The Menlo Park-based social networking giant is training its artificial intelligence to turn into ‘Photo Guide’ for visually impaired and blind people.

The feature, which is rolling out today, exclusively for Facebook users on iPhone will interpret the picture’s description using ‘Automatic Alternative Text’ tool powered by artificial intelligence. The tool will recognize objects and faces. It will effectively work on ‘TEXT to SPEECH’ conversion engine.

The ‘Deep Neural Networks’ used in the system will identify specific objects in the picture, from pizza and ice cream to scooters and cars. It can efficiently select a particular characteristic of an individual in the photograph, including eyeglasses, beards, and smiles. It can also analyze the picture in a better sense, interpreting that an image depicts snow, waves of the ocean or the sun. The ‘text-to-speech’ tool will read the descriptions aloud after a comprehensive study.

VoiceOver, the built-in screen reader for iPhone should be turned on in order to allow the Facebook’s artificial intelligence tool to read the descriptions. Automatic Alternative Text is only available in English and for iOS users for now, but Facebook is looking forward to making it available to Android users and Facebook website users very soon.

Automatic Alternative Text

Automatic Alternative Text. Image Credit: Facebook

The descriptions via this ‘Text-to-Speech’ tool are confined initially to a strict vocabulary of restricted 100 words, which will prevent the AI tool from providing excessive details. It includes words like selfies, baby, car, shoes, and dessert. The automated voice, for instance, will describe that the picture contains a pizza, but it won’t add that it contains jalapenos, olives, and pepperoni as toppings.

Mark Zuckerberg’s team is taking slow and careful steps with ‘Automatic Alternative Text’. They want to avoid causing an error, which offends the audience. The search engine giant Google had to issue a heavy apology due to one such mistake. The company learned the risks involved with using such technology when its Photos app’s image recognition tool offended a black couple by labeling them ‘Gorillas’.
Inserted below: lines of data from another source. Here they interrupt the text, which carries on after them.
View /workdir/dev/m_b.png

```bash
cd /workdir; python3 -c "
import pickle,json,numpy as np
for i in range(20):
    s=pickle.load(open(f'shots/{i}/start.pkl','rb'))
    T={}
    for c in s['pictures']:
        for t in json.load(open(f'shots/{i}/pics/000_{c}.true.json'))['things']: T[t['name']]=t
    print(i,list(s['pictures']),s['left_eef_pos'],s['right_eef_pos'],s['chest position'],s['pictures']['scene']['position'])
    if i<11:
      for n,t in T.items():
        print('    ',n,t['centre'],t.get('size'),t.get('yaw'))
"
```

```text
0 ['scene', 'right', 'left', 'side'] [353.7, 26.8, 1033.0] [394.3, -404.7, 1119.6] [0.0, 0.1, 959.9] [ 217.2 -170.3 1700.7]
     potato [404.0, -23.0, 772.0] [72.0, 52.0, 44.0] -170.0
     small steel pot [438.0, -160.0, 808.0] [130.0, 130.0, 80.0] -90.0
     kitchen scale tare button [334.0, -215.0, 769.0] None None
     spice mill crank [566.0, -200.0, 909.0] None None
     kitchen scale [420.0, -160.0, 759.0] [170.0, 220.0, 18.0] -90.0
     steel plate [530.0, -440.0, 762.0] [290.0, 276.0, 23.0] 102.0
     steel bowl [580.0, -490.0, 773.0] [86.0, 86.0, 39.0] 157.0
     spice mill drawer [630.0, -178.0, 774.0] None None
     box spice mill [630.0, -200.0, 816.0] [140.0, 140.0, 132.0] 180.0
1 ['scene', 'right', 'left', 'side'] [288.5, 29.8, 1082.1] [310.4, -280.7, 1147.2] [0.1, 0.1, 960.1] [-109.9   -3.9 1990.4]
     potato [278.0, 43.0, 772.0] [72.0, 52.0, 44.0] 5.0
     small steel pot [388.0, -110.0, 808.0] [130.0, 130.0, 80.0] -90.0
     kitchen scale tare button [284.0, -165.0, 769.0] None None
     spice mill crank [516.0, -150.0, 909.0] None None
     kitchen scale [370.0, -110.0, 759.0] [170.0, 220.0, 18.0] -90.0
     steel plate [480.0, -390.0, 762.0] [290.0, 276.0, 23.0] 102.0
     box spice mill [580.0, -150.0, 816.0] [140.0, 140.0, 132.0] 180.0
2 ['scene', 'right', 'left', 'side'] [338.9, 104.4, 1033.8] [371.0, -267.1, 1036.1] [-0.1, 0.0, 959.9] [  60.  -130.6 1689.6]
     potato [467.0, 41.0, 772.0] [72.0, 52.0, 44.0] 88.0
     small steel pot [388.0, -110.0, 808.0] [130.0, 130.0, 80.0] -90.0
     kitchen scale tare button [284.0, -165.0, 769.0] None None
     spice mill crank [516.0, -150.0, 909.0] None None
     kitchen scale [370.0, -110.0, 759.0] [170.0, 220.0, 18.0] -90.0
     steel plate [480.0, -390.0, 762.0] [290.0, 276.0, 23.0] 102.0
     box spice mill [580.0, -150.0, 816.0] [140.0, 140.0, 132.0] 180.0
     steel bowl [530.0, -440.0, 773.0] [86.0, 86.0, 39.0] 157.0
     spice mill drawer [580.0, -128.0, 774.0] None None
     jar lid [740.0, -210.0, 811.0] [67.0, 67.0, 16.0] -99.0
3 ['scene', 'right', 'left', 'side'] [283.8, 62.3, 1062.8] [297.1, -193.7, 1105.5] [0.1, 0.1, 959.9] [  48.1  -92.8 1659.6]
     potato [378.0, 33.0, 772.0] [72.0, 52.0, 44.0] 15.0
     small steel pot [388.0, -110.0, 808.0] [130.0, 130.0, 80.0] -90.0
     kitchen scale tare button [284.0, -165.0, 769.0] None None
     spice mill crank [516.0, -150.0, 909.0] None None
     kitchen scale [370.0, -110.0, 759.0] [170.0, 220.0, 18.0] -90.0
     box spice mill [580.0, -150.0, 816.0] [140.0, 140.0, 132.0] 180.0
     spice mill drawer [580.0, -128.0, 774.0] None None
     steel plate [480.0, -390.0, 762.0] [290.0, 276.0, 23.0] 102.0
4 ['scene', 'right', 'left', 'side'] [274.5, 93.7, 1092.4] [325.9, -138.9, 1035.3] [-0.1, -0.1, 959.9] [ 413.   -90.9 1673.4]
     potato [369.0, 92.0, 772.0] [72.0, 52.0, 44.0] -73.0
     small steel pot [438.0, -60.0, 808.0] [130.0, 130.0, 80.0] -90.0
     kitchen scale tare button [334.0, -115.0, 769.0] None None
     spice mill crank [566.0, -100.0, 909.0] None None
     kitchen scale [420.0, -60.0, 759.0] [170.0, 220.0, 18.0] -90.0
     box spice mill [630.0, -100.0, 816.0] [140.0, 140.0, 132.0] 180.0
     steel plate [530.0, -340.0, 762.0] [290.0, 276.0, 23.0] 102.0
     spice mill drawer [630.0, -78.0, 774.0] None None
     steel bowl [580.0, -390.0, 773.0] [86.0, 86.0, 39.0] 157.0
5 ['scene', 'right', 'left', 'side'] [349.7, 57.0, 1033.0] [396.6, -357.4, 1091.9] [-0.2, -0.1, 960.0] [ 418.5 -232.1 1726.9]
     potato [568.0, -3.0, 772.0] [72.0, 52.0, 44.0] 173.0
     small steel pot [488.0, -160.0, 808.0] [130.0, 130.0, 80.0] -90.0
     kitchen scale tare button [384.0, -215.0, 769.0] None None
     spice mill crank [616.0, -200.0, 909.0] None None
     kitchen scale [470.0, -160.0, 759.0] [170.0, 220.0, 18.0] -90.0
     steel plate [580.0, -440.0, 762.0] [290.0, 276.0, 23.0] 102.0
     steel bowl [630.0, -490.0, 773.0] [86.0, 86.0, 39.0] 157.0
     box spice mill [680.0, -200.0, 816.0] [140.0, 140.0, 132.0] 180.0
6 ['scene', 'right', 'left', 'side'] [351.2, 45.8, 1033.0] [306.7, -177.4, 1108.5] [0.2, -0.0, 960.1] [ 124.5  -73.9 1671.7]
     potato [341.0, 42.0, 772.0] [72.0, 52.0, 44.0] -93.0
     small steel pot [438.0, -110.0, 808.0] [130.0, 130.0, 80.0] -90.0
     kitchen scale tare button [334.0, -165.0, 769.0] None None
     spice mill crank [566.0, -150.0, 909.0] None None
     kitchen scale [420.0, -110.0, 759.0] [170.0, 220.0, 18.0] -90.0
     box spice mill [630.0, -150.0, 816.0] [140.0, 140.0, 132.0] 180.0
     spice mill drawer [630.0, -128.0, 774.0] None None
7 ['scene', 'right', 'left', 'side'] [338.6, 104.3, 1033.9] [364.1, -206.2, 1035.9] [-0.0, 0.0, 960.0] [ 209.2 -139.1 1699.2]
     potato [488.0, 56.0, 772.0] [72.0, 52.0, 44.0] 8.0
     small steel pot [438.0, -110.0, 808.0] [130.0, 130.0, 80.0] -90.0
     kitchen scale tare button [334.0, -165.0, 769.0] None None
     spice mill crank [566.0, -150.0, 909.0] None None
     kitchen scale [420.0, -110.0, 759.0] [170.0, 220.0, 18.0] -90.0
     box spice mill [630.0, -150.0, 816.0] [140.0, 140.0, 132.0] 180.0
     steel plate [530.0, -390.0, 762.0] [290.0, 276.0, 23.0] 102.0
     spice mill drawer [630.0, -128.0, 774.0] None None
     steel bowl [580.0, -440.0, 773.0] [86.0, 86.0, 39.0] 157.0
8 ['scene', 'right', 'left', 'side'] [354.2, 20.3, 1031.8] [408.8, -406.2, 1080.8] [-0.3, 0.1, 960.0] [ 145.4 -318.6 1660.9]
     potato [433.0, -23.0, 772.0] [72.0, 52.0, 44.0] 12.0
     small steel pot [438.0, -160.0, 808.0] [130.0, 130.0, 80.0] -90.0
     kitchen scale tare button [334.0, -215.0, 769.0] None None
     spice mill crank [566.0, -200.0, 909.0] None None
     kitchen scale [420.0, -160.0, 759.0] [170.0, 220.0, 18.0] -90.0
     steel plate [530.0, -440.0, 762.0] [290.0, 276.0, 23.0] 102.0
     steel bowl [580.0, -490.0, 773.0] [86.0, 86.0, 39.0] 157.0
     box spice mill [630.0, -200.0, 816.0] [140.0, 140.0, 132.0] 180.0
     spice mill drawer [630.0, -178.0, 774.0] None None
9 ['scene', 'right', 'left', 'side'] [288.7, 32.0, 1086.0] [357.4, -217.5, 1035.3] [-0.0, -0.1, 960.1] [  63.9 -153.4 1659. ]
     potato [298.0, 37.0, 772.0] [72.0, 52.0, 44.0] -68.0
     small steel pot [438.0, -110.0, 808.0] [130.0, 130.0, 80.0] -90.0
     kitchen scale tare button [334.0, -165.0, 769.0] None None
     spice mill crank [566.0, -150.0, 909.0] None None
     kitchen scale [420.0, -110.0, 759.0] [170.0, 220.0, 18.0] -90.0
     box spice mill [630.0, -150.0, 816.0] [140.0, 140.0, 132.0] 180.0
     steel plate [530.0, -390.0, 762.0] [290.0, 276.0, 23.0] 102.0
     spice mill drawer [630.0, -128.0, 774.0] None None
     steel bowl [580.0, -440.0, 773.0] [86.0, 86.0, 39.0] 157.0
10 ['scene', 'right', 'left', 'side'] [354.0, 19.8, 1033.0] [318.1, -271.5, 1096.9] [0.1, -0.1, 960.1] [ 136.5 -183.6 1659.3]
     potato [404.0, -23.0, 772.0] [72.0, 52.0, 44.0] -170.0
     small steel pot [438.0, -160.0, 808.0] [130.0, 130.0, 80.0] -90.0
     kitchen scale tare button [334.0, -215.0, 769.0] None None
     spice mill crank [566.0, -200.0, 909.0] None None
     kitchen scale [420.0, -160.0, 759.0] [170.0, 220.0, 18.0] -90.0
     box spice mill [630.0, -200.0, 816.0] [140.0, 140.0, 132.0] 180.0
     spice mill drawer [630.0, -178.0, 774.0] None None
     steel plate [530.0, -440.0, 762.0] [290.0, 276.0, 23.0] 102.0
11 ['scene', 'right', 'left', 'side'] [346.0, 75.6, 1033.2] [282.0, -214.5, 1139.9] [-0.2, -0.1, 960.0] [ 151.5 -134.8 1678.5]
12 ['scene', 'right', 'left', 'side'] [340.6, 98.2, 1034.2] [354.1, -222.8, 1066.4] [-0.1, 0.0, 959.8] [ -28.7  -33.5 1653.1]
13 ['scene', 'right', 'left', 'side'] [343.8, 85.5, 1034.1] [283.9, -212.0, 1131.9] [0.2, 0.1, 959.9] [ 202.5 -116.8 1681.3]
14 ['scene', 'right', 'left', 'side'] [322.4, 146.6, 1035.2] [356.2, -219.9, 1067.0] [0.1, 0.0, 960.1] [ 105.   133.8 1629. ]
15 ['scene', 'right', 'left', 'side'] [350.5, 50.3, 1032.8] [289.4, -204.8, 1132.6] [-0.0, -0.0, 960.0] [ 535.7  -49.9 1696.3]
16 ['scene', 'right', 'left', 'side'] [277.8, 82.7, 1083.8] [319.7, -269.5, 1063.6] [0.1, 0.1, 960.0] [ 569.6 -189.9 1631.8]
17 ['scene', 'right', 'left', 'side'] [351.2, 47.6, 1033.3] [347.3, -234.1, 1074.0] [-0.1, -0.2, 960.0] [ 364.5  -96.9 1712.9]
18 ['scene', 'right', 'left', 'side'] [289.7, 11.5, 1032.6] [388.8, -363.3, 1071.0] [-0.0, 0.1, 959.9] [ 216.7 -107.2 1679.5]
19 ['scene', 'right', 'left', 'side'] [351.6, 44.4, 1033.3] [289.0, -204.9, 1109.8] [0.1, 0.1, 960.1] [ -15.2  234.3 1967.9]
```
The social networking giant hopes to polish the technology. This is the reason they have provided precise descriptions and answers to questions, which a user might ask about a certain photograph.

Facebook is trying to make sure that nearly 300M visually challenged individuals globally remain fascinated in its website as the number of photographs appearing on the service are increasing regularly. Over 2 billion pictures are posted on Facebook and its subsidiaries, which include WhatsApp, Messenger, and Instagram.

So far, individuals were only getting notified about the pictures posted on the website without any description or elaboration, but now it’s changing.

What do you think? Will it work or end up becoming subject to heavy criticism like Microsoft’s AI Chatbot ‘Tay’ or Google’s Image Recognition Tool?